Por incrível que pareça, Aristides de Sousa Mendes só foi reabilitado nos anos 80 do século XX, e muito por pressão exterior. Foi primeiro elogiado nos Estados Unidos e em Israel. Foi considerado o justo entre os justos.

Em Israel, mais precisamente em Jerusalém, foi feita uma alameda chamada de Alameda dos Justos, onde foram plantadas cerca de dez mil árvores, uma por cada justo que Sousa Mendes ajudou durante a II Guerra. Em 1987 foi ali plantada, em presença dos filhos uma árvore em homenagem a Aristides de Sousa Mendes.

Só a 18 de março de 1988, sob iniciativa do então deputado Jaime Gama, Assembleia da República aprovou, por unanimidade, a reintegração de Aristides de Sousa Mendes na carreira diplomática, a título póstumo, em categoria nunca inferior àquela que teria direito se não fosse demitido compulsivamente.

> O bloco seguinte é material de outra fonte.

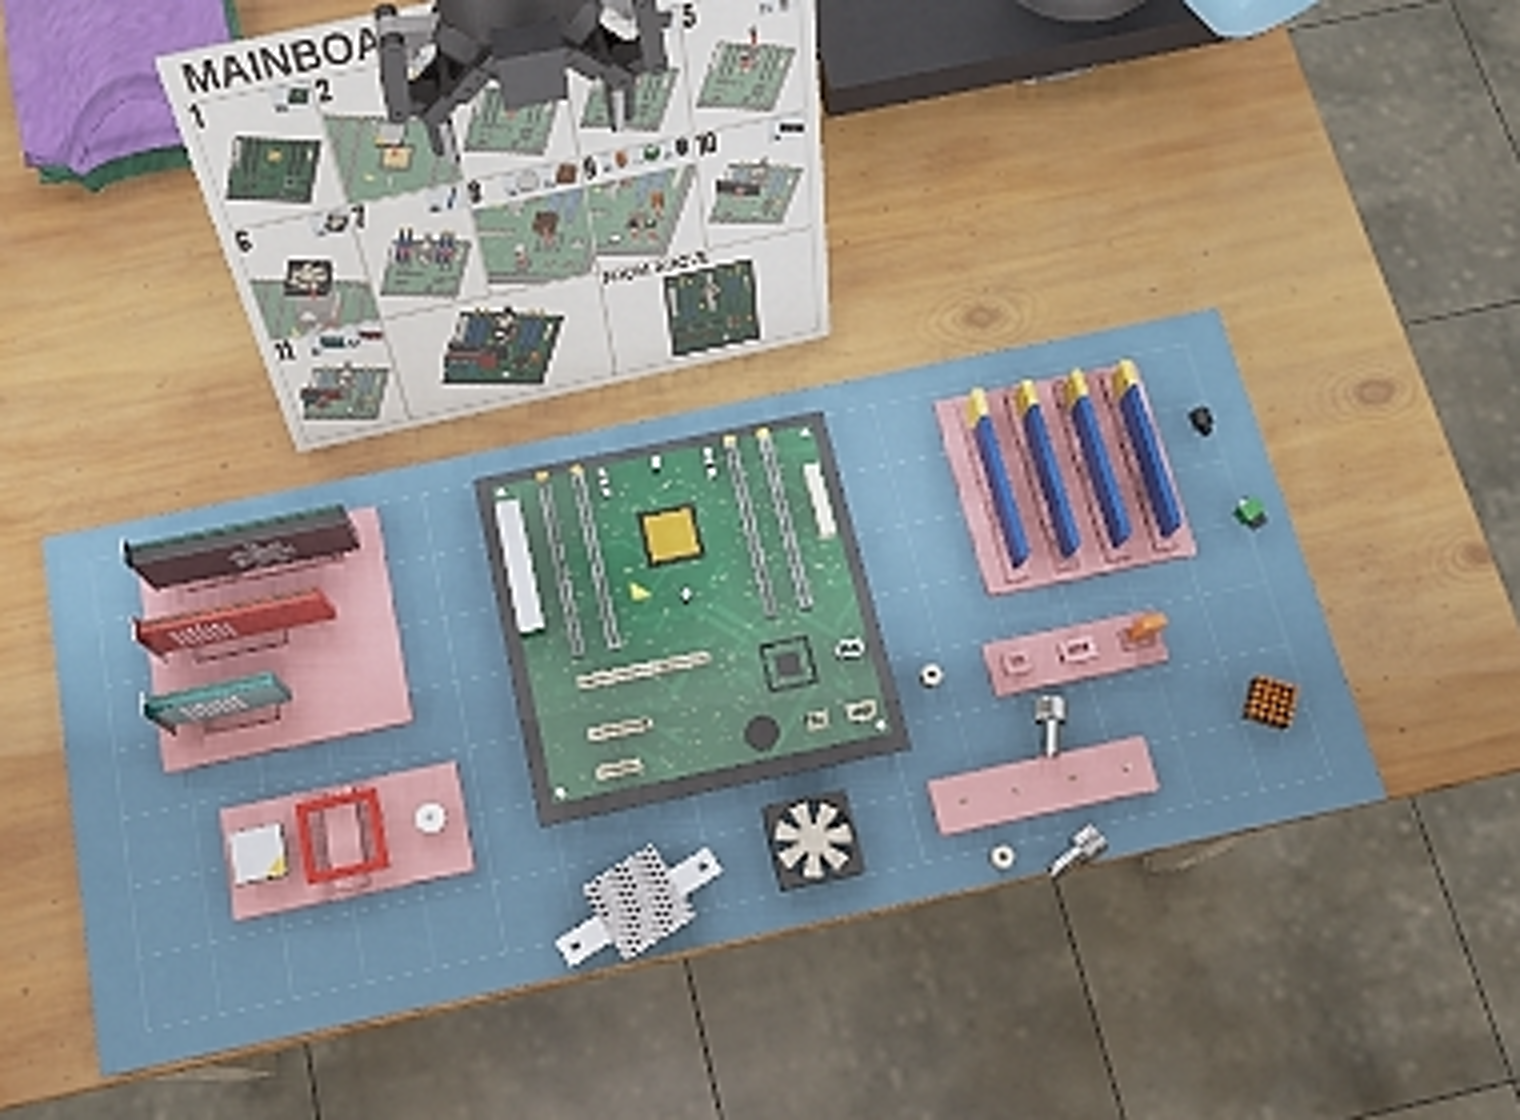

Decreto do DR, que iliba Aristides de Sousa Mendes

Também o arquiduque Otto da Áustria, em maio de 1968, lhe dirigiu uma longa carta profundamente comovido, citando toda a ajuda prestada pelo então cônsul, a si próprio e à sua família.

Finalmente, em 1 de outubro de 1986, o Estado Português pede oficialmente desculpa pela injustiça cometida sobre o ex-cônsul, quando o Presidente da República condecora Aristides de Sousa Mendes, a título póstumo, com a Ordem da Liberdade, que é entregue pessoalmente à família de Aristides na embaixada portuguesa em Washington em 19 de maio de 1987.





Assim, 49 anos depois, fez-se justiça.